Canadian locomotive classes (1923–1962)

 The Canadian National U-1-a and U-1-b class locomotives were two subclasses of 37 4-8-2 Mountain-type steam locomotives built for the Canadian National Railways between 1923 and 1924. They were retired between 1951 and 1962. Classes U-1-c/d/e were identical locomotives to U-1-b, built for the Grand Trunk Western. The later class U-1-f is covered elsewhere.

Table of orders and numbers
| Year | Subclass | Quantity | Manufacturer | Serial Nos. | CN Nos. | Notes |
|---|---|---|---|---|---|---|
| 1923 | U-1-a | 16 | Canadian Locomotive Company | 1696–1711 | 6000–6015 | 6015 preserved in Jasper, Alberta, since 1972 |
| 1924 | U-1-b | 21 | Canadian Locomotive Company | 1744–1758, 1764–1769 | 6016–6036 | All scrapped |

==Accidents and incidents==
On 1 September 1947, locomotive 6001 was involved in the Dugald rail accident. It collided with another CN 4-8-2 numbered 6046. No. 6001 was later rebuilt by CN.

On 21 November 1950, locomotive 6004 was severely damaged a head-on collision with S-2-a 2-8-2 No. 3538 at Canoe River, British Columbia.

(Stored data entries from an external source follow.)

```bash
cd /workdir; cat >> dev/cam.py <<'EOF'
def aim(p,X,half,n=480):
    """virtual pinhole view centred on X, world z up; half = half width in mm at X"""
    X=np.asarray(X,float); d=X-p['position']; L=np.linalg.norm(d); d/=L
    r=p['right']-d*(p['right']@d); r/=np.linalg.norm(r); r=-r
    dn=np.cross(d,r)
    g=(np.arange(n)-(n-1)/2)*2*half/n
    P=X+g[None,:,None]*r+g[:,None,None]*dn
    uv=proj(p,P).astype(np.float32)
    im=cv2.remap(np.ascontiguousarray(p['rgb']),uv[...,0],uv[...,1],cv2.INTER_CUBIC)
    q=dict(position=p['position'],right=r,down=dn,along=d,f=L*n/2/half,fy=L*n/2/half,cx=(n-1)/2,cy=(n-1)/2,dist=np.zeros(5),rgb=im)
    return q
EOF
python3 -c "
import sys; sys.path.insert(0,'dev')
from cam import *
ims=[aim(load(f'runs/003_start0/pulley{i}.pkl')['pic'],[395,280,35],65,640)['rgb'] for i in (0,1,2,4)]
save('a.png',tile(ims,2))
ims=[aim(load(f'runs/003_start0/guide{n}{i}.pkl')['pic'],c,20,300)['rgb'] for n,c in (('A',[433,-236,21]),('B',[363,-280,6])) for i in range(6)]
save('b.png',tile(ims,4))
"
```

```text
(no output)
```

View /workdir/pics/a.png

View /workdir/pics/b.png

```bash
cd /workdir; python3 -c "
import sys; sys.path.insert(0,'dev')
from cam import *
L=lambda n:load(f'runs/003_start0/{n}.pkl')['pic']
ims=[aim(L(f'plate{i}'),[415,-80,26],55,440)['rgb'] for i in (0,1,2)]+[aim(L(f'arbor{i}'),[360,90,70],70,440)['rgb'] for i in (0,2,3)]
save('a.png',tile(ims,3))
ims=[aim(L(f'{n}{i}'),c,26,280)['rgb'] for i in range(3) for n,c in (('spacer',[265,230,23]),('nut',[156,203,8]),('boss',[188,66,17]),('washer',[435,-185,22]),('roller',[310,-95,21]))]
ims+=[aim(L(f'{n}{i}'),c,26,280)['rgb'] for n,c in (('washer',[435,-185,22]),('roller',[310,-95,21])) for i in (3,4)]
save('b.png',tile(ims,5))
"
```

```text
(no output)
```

It was scrapped in June 1951 (as was the 3538). There was a gap of four years before the next U-1-a or U-1-b went: two were scrapped in 1955, four in 1957, six in 1958, six in 1959, eight in 1960, seven in 1961, and the last two, 6000 and 6001 in 1962.

==In art==
U-1-a 6004 is the subject of a 1924 publicity poster by C. Norwich. It depicts the locomotive speeding along in the foreground, while in the background is a pine-covered, snow-capped mountain peak. Across the top is the "Canadian National Railways" logotype; across the bottom are the words, "Across Canada", and in the lower left, above the artist name and date is "The Continental Limited in the Canadian Rockies"

==Preservation==
Two locomotives have been preserved:
- CN 6015 (U-1-a) — Retired 1960; to CHRA, Delson, Quebec. On public display in Jasper, Alberta, since July 1972.
- CN 6043 (U-1-d) — Retired 1961. On public display in Assiniboine Park, Winnipeg, since March 1962.